No sensible person would suggest that the parents shouldn't have been investigated. Even Gerry McCann himself said he understood that this should take place. Amaral, however, decided the day after the disappearance that the parents had to be implicated in covering up the death of the child, thus faking an abduction. He then distorted the flimsy evidence to fit this scenario to the exclusion of all else, ending up writing a book, making an appallingly bad documentary, and giving numerous interviews around Europe, emphasising the impossibility of the child being alive and therefore the futility of searching for her.
His activities have had the effect of turning people, especially in Portugal, against the McCann parents, their extended family and the friends holidaying with them, and it is self-evident that such animosity towards the McCanns has caused people (again, particularly in Portugal) to believe that the child is dead and not worth looking for.
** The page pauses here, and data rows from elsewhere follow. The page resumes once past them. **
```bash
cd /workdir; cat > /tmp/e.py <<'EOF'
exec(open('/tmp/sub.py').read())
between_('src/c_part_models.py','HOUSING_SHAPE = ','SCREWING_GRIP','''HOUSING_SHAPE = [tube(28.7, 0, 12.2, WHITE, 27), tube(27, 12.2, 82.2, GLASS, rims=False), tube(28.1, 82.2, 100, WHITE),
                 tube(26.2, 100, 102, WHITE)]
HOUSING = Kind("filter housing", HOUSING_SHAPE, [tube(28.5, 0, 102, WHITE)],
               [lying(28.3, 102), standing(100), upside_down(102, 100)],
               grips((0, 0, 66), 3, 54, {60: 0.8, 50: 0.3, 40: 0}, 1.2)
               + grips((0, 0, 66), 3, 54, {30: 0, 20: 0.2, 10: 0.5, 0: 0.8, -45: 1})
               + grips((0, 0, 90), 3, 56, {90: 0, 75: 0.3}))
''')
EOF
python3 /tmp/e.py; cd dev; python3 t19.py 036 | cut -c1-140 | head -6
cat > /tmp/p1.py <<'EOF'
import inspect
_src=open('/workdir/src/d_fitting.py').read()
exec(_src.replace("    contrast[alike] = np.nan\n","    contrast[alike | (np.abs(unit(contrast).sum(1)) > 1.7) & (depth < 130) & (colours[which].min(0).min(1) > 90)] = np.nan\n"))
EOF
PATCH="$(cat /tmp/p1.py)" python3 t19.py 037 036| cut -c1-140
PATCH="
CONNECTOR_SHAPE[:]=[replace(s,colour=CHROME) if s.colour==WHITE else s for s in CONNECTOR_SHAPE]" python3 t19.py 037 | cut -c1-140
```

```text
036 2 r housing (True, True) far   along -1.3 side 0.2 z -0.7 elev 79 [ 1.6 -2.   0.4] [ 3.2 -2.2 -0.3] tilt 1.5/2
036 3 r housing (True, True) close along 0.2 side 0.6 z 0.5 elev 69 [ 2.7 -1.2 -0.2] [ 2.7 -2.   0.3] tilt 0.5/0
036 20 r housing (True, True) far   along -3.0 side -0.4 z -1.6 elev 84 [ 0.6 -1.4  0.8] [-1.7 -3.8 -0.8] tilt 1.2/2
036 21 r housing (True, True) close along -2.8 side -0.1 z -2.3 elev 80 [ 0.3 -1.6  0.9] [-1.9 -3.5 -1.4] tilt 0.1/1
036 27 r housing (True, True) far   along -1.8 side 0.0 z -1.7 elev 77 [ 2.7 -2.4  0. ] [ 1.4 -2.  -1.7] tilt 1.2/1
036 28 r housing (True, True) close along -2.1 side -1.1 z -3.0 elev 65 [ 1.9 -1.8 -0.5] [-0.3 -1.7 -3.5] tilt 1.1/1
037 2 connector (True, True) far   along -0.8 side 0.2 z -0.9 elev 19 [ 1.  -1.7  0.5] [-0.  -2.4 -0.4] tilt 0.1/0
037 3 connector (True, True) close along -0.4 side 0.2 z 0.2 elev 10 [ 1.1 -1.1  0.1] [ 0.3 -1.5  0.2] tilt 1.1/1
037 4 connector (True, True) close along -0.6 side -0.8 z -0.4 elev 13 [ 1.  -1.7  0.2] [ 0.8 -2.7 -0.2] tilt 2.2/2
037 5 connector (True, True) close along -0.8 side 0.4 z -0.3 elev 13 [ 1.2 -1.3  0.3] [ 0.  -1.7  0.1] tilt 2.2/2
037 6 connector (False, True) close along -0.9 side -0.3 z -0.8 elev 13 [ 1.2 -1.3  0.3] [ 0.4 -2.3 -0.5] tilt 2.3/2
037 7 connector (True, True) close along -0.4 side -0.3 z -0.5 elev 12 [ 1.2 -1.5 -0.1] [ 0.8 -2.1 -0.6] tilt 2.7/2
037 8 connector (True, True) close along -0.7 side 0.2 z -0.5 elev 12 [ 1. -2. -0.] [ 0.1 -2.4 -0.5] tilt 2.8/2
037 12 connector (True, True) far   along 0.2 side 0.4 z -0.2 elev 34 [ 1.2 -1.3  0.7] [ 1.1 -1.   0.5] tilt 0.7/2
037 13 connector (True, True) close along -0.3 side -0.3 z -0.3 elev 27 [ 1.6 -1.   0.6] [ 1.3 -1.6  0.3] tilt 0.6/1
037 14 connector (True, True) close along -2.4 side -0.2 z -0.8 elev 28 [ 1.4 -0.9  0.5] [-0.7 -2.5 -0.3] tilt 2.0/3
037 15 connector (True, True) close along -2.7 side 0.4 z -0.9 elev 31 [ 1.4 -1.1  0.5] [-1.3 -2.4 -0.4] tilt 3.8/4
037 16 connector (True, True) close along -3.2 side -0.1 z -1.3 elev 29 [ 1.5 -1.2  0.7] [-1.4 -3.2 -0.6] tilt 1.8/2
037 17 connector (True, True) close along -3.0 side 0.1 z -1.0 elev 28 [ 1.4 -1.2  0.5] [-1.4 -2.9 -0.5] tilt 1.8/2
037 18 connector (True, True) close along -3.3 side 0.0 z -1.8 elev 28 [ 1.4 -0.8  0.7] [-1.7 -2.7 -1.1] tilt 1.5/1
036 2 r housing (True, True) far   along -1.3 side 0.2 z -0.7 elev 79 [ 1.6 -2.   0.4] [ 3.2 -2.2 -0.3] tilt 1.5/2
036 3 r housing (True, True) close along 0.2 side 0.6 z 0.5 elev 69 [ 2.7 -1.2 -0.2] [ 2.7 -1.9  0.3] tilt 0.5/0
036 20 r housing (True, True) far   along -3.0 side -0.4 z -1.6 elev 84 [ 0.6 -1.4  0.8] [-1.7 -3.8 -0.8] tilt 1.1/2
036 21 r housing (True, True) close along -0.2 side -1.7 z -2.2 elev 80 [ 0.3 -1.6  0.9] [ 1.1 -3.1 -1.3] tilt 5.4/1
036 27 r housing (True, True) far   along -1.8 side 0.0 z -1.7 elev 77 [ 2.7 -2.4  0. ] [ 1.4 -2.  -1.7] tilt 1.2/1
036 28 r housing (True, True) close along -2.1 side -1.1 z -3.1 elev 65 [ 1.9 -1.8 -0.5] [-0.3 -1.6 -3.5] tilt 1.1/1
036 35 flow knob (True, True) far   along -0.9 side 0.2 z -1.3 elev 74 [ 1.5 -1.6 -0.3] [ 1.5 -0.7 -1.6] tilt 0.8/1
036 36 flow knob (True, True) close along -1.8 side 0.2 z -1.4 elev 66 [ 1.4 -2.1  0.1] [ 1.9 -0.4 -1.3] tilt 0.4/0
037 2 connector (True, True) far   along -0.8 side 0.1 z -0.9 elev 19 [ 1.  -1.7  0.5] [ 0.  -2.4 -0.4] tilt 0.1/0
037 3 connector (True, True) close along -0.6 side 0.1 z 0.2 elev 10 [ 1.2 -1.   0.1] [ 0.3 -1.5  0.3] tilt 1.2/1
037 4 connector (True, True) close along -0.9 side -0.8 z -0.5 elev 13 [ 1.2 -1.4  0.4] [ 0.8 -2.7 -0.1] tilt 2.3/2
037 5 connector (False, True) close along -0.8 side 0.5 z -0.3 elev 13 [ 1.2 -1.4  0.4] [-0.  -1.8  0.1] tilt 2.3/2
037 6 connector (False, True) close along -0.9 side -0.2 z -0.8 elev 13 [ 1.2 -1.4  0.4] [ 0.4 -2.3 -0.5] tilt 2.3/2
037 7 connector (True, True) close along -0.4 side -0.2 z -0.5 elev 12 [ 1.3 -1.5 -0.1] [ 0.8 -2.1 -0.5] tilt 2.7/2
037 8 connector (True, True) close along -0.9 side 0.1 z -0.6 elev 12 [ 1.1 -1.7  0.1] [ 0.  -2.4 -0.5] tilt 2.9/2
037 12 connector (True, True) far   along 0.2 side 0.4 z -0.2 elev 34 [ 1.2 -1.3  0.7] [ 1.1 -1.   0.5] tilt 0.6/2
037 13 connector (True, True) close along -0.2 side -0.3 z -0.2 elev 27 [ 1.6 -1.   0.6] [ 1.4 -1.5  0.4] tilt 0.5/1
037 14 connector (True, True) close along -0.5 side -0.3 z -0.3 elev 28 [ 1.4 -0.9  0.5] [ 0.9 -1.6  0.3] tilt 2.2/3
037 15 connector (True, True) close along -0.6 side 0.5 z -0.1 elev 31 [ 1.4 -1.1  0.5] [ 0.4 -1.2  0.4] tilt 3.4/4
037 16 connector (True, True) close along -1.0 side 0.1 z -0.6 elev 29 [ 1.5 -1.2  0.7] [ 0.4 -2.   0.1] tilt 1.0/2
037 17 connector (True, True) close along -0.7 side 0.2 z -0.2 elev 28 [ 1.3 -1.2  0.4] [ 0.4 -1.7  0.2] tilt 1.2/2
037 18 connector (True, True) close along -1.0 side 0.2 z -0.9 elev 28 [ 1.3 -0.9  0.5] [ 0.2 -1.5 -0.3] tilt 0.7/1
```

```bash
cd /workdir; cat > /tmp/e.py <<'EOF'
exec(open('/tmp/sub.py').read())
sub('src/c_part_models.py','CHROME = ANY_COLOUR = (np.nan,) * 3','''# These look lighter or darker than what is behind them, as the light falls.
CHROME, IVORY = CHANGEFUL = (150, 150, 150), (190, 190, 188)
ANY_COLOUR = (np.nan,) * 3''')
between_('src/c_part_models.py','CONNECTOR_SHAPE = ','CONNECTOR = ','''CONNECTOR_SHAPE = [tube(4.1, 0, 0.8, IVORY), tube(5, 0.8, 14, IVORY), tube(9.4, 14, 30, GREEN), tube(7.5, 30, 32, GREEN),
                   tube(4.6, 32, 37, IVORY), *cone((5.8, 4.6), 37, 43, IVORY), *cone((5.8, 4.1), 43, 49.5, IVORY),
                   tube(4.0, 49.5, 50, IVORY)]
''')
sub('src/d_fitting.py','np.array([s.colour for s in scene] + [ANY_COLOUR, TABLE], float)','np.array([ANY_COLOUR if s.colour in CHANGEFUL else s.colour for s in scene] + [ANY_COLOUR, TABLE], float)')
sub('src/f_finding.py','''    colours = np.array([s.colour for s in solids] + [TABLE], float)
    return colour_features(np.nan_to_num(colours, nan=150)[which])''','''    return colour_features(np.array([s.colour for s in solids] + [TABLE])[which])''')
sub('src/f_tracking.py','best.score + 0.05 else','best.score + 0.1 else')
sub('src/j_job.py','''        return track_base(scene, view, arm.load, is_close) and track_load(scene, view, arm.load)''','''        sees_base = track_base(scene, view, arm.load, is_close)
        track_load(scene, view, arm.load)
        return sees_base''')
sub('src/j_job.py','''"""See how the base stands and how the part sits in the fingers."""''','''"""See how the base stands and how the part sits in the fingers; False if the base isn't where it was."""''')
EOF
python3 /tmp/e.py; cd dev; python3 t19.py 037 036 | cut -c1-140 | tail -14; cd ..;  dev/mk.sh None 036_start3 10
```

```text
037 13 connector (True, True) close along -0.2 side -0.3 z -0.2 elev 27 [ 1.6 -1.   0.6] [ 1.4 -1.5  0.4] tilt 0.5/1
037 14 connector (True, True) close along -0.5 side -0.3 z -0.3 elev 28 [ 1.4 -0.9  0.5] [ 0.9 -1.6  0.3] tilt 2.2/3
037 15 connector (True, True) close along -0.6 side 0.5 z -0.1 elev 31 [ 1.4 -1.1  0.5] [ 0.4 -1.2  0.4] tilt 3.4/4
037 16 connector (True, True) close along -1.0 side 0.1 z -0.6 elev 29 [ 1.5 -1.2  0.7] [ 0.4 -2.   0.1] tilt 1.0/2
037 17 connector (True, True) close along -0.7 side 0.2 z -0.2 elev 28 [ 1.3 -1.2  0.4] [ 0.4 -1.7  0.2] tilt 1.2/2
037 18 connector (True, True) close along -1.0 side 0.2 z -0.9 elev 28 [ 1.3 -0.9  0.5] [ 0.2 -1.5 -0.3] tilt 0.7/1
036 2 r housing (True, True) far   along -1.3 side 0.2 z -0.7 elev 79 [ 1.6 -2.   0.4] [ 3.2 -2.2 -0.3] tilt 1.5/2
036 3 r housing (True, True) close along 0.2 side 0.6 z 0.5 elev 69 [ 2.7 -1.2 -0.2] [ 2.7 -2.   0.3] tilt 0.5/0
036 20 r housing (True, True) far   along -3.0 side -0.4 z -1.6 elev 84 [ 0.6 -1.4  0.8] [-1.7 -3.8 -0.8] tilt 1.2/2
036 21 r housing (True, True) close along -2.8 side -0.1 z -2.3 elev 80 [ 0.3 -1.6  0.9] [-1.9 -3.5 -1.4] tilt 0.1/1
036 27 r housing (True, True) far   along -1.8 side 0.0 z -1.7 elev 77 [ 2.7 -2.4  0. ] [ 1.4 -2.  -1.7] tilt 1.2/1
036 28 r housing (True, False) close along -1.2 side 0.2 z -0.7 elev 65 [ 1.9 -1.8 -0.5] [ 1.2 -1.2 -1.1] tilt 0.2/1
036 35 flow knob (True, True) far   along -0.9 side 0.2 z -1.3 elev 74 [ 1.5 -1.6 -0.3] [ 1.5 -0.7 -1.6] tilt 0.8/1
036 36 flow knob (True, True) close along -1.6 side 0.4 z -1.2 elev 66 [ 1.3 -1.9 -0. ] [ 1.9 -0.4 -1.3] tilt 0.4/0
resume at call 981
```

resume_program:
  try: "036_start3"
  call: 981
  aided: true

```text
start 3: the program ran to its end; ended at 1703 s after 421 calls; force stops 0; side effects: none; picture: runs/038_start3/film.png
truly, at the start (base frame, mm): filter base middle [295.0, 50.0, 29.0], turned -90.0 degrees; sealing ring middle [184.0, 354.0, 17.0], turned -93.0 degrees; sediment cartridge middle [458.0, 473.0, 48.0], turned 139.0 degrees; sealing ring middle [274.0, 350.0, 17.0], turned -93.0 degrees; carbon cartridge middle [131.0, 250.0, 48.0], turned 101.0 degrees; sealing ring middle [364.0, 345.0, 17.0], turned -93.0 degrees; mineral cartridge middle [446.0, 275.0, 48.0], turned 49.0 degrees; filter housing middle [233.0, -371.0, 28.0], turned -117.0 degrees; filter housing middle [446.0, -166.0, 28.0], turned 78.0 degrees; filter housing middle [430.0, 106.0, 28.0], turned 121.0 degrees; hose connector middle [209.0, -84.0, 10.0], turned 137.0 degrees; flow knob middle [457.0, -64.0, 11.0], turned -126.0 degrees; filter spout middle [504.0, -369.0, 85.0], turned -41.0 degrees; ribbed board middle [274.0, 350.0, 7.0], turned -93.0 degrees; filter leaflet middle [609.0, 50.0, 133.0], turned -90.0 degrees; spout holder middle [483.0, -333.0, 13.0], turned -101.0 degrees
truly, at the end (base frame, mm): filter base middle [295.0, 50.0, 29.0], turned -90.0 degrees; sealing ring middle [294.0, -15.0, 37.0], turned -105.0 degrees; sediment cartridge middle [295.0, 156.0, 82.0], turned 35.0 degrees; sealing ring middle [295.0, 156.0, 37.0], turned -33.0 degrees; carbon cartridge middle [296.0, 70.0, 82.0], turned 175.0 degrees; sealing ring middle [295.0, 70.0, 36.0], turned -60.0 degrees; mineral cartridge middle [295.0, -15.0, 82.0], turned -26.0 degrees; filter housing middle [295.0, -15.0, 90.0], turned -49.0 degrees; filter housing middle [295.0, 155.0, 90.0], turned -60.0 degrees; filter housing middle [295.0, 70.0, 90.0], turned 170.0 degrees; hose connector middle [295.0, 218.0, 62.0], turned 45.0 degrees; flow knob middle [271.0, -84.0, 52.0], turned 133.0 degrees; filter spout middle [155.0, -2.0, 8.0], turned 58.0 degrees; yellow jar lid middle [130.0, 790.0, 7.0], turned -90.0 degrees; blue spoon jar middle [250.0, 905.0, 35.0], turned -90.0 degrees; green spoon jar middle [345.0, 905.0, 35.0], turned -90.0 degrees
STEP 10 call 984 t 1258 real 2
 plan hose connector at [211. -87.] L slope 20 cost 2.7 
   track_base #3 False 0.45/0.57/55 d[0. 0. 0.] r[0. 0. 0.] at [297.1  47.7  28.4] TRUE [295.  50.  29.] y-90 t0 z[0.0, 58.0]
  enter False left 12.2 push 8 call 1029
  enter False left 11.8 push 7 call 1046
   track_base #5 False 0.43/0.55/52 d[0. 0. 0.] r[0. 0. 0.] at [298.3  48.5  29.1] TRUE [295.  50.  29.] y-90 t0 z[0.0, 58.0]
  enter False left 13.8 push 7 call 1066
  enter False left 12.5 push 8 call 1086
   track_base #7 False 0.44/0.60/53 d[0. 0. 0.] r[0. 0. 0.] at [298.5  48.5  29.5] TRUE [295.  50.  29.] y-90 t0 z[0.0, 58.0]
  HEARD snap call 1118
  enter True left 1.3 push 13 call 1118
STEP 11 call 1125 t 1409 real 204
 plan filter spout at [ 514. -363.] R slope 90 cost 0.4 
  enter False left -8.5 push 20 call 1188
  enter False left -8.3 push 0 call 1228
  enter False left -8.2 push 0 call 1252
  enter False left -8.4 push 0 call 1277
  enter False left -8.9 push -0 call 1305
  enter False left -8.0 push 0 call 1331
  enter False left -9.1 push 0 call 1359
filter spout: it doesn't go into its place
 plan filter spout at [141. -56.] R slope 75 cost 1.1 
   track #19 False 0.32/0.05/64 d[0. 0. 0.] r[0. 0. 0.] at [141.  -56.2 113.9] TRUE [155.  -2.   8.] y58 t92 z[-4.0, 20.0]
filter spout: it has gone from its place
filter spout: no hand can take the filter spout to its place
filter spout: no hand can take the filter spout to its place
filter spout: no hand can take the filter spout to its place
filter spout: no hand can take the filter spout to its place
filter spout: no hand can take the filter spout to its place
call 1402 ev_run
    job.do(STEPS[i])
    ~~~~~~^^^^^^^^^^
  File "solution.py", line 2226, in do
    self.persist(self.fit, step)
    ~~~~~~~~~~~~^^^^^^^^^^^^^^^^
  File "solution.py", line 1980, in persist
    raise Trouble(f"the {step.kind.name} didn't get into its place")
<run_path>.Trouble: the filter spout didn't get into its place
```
One has to wonder if some tiny morsel of evidence pointing to Madeleine's whereabouts, some vague suspicion about unusual local activity, or knowledge about someone's nefarious behaviour has not been passed on to the authorities because of the belief, engendered by an ex-senior police officer, that the child is dead, therefore pointless coming forward with such evidence or suspicion.
Amaral's behaviour in this matter has been immoral and inhumane. As Sherlock Holmes said in the post above, "That's not to say that Amaral has a right to try to persuade people not to bother looking for Madeleine, without being able to back up his thesis. And I don't think he had much of a care for the twins or anyone else in mind when he wrote the book..."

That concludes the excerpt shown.